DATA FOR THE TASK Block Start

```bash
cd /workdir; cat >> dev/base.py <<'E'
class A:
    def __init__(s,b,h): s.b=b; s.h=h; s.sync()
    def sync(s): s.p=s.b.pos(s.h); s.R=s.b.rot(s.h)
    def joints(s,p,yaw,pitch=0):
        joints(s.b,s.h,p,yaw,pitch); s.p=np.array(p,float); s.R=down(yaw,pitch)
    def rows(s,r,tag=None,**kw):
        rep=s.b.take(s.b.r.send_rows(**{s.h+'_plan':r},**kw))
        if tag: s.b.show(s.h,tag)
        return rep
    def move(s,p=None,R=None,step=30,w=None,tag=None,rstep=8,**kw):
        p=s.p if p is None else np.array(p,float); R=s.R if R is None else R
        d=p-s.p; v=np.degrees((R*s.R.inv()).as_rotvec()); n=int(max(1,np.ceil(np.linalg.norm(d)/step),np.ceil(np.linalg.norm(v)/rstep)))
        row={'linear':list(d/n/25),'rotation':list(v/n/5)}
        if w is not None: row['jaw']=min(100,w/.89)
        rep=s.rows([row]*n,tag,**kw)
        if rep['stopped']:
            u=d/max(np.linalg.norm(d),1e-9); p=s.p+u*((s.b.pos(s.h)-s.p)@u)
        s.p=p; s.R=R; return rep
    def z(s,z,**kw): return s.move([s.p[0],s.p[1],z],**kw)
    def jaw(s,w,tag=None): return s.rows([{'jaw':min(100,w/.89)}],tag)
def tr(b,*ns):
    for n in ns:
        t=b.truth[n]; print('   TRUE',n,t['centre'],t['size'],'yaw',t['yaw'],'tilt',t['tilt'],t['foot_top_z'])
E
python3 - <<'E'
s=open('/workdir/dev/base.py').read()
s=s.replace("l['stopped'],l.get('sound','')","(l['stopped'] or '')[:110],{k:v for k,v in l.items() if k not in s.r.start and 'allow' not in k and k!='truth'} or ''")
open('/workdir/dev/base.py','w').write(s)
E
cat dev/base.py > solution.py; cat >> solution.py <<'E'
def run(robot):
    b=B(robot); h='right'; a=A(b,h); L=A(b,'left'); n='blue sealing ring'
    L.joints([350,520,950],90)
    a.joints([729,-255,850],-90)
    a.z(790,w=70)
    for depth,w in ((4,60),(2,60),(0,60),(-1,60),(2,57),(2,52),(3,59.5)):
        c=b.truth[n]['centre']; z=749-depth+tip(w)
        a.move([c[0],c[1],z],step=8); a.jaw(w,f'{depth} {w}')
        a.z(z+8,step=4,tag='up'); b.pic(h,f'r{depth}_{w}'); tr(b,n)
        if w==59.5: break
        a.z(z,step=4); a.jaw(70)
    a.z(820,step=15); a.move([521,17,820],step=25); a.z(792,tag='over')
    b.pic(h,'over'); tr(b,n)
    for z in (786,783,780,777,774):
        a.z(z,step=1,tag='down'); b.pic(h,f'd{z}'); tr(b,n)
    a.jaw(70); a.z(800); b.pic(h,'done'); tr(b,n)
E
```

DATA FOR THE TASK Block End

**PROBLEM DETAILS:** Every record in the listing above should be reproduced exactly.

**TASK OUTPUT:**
```bash
cd /workdir; cat >> dev/base.py <<'E'
class A:
    def __init__(s,b,h): s.b=b; s.h=h; s.sync()
    def sync(s): s.p=s.b.pos(s.h); s.R=s.b.rot(s.h)
    def joints(s,p,yaw,pitch=0):
        joints(s.b,s.h,p,yaw,pitch); s.p=np.array(p,float); s.R=down(yaw,pitch)
    def rows(s,r,tag=None,**kw):
        rep=s.b.take(s.b.r.send_rows(**{s.h+'_plan':r},**kw))
        if tag: s.b.show(s.h,tag)
        return rep
    def move(s,p=None,R=None,step=30,w=None,tag=None,rstep=8,**kw):
        p=s.p if p is None else np.array(p,float); R=s.R if R is None else R
        d=p-s.p; v=np.degrees((R*s.R.inv()).as_rotvec()); n=int(max(1,np.ceil(np.linalg.norm(d)/step),np.ceil(np.linalg.norm(v)/rstep)))
        row={'linear':list(d/n/25),'rotation':list(v/n/5)}
        if w is not None: row['jaw']=min(100,w/.89)
        rep=s.rows([row]*n,tag,**kw)
        if rep['stopped']:
            u=d/max(np.linalg.norm(d),1e-9); p=s.p+u*((s.b.pos(s.h)-s.p)@u)
        s.p=p; s.R=R; return rep
    def z(s,z,**kw): return s.move([s.p[0],s.p[1],z],**kw)
    def jaw(s,w,tag=None): return s.rows([{'jaw':min(100,w/.89)}],tag)
def tr(b,*ns):
    for n in ns:
        t=b.truth[n]; print('   TRUE',n,t['centre'],t['size'],'yaw',t['yaw'],'tilt',t['tilt'],t['foot_top_z'])
E
python3 - <<'E'
s=open('/workdir/dev/base.py').read()
s=s.replace("l['stopped'],l.get('sound','')","(l['stopped'] or '')[:110],{k:v for k,v in l.items() if k not in s.r.start and 'allow' not in k and k!='truth'} or ''")
open('/workdir/dev/base.py','w').write(s)
E
cat dev/base.py > solution.py; cat >> solution.py <<'E'
def run(robot):
    b=B(robot); h='right'; a=A(b,h); L=A(b,'left'); n='blue sealing ring'
    L.joints([350,520,950],90)
    a.joints([729,-255,850],-90)
    a.z(790,w=70)
    for depth,w in ((4,60),(2,60),(0,60),(-1,60),(2,57),(2,52),(3,59.5)):
        c=b.truth[n]['centre']; z=749-depth+tip(w)
        a.move([c[0],c[1],z],step=8); a.jaw(w,f'{depth} {w}')
        a.z(z+8,step=4,tag='up'); b.pic(h,f'r{depth}_{w}'); tr(b,n)
        if w==59.5: break
        a.z(z,step=4); a.jaw(70)
    a.z(820,step=15); a.move([521,17,820],step=25); a.z(792,tag='over')
    b.pic(h,'over'); tr(b,n)
    for z in (786,783,780,777,774):
        a.z(z,step=1,tag='down'); b.pic(h,f'd{z}'); tr(b,n)
    a.jaw(70); a.z(800); b.pic(h,'done'); tr(b,n)
E
```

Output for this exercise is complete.